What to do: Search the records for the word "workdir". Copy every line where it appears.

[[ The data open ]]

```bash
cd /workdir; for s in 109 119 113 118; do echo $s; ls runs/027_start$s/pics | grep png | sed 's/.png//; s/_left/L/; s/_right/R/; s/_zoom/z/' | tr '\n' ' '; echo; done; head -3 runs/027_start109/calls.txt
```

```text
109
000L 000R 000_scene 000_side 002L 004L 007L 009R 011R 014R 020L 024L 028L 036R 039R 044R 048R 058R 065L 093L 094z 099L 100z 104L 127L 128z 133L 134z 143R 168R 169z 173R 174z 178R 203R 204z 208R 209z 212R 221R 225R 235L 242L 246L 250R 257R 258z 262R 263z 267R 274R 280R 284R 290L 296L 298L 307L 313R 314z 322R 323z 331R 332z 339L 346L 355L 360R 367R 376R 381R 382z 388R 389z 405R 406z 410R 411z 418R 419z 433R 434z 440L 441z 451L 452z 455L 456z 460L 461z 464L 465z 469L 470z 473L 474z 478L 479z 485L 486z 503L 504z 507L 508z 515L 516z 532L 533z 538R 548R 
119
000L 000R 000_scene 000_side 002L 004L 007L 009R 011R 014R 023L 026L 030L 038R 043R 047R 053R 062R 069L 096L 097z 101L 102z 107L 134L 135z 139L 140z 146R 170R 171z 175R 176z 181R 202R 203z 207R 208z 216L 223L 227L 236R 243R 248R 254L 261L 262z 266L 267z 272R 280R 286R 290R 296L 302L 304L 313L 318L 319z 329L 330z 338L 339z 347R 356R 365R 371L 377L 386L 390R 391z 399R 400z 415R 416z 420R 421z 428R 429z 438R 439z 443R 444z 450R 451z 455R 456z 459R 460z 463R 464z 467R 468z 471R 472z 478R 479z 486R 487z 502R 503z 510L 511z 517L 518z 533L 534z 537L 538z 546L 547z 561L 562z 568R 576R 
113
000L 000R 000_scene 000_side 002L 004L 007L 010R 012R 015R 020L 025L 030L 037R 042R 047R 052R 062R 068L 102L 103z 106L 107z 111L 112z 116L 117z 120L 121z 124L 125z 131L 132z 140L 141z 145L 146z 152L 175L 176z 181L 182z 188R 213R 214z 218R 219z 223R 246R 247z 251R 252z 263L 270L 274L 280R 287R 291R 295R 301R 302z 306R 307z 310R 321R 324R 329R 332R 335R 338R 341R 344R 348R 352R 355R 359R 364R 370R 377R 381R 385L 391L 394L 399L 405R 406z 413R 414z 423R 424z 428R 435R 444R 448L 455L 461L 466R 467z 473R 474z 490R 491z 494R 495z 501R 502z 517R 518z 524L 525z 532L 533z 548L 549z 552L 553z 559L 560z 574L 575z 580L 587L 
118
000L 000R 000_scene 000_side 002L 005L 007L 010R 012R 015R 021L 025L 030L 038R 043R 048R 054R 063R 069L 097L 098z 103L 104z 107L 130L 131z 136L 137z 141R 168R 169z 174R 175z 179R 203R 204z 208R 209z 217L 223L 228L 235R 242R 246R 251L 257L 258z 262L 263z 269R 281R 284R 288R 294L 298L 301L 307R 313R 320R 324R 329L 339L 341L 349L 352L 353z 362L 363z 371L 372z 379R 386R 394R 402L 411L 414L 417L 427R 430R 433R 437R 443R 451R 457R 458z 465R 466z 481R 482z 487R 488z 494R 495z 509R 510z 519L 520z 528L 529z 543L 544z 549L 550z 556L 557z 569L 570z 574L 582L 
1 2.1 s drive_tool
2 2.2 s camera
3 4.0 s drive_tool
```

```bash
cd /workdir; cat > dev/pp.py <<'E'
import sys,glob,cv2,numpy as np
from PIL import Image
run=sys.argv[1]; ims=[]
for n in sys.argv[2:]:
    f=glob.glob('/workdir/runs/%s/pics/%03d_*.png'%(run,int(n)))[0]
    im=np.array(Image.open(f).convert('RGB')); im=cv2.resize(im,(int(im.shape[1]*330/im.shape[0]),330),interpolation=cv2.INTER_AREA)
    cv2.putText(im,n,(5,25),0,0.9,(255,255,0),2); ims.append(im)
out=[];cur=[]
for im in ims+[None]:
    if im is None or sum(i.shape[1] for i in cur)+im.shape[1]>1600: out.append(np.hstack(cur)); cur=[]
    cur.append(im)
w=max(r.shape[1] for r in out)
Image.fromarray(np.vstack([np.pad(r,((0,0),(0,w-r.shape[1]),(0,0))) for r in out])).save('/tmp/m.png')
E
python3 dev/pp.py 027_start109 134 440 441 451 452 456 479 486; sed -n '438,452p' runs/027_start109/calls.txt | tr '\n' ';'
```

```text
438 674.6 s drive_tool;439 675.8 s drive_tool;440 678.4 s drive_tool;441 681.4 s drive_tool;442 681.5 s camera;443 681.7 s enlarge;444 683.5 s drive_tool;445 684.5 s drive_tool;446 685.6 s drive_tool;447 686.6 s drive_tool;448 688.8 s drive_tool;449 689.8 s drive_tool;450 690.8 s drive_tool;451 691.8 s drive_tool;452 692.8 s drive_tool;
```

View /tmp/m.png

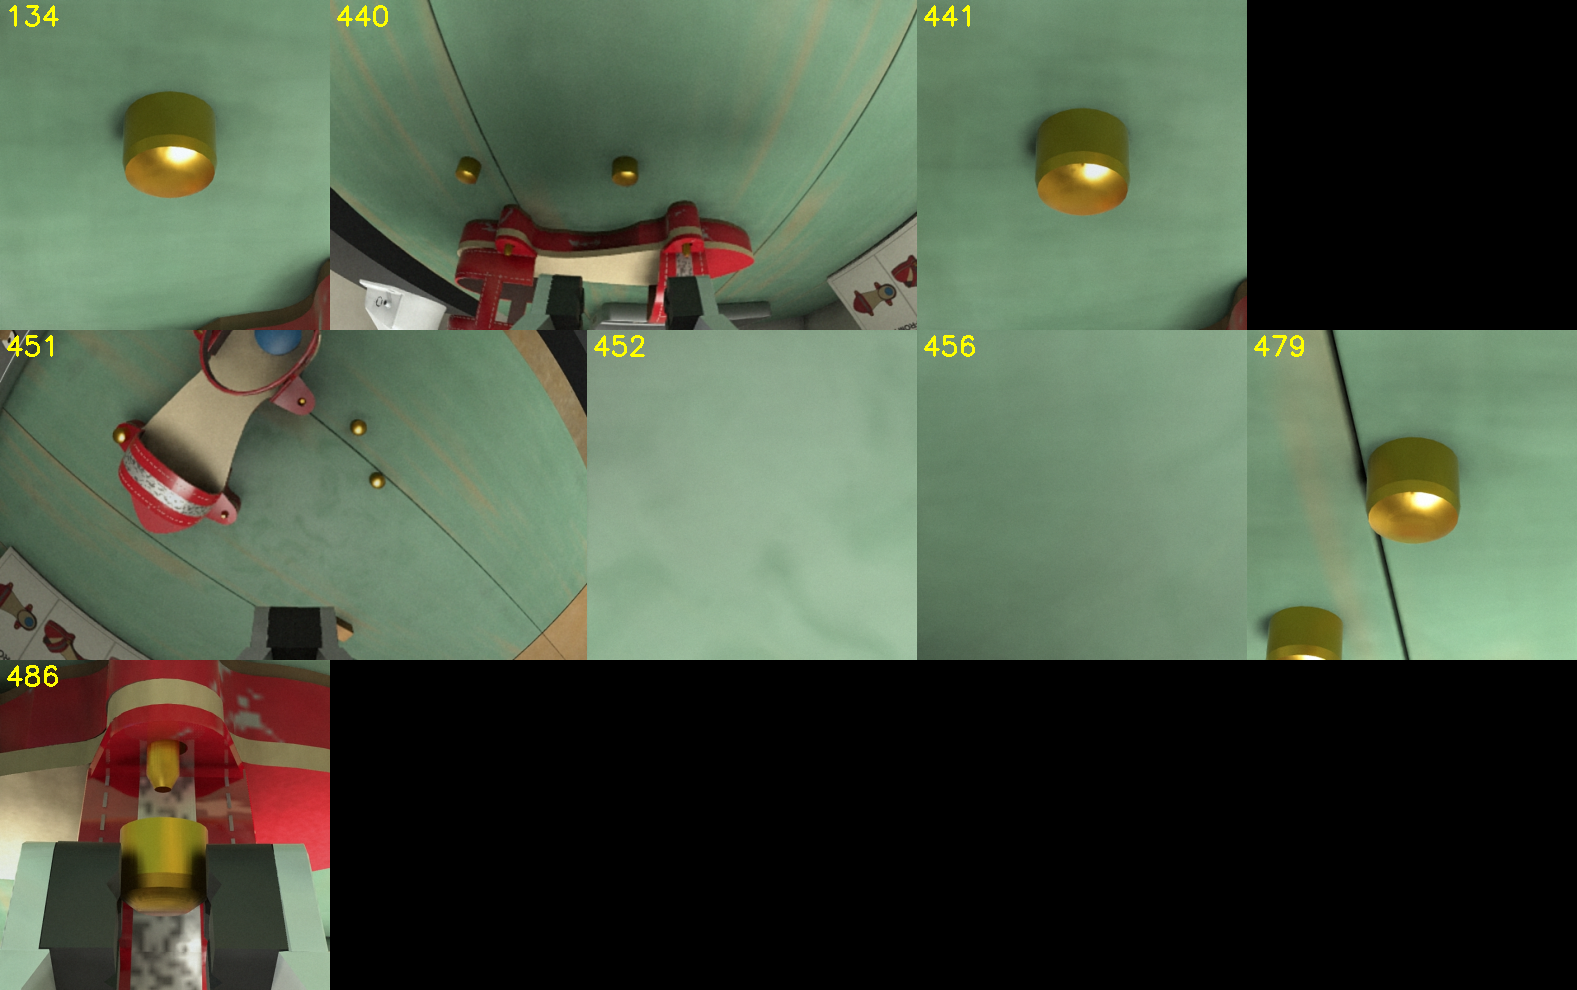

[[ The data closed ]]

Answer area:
cd /workdir; for s in 109 119 113 118; do echo $s; ls runs/027_start$s/pics | grep png | sed 's/.png//; s/_left/L/; s/_right/R/; s/_zoom/z/' | tr '\n' ' '; echo; done; head -3 runs/027_start109/calls.txt
cd /workdir; cat > dev/pp.py <<'E'
    f=glob.glob('/workdir/runs/%s/pics/%03d_*.png'%(run,int(n)))[0]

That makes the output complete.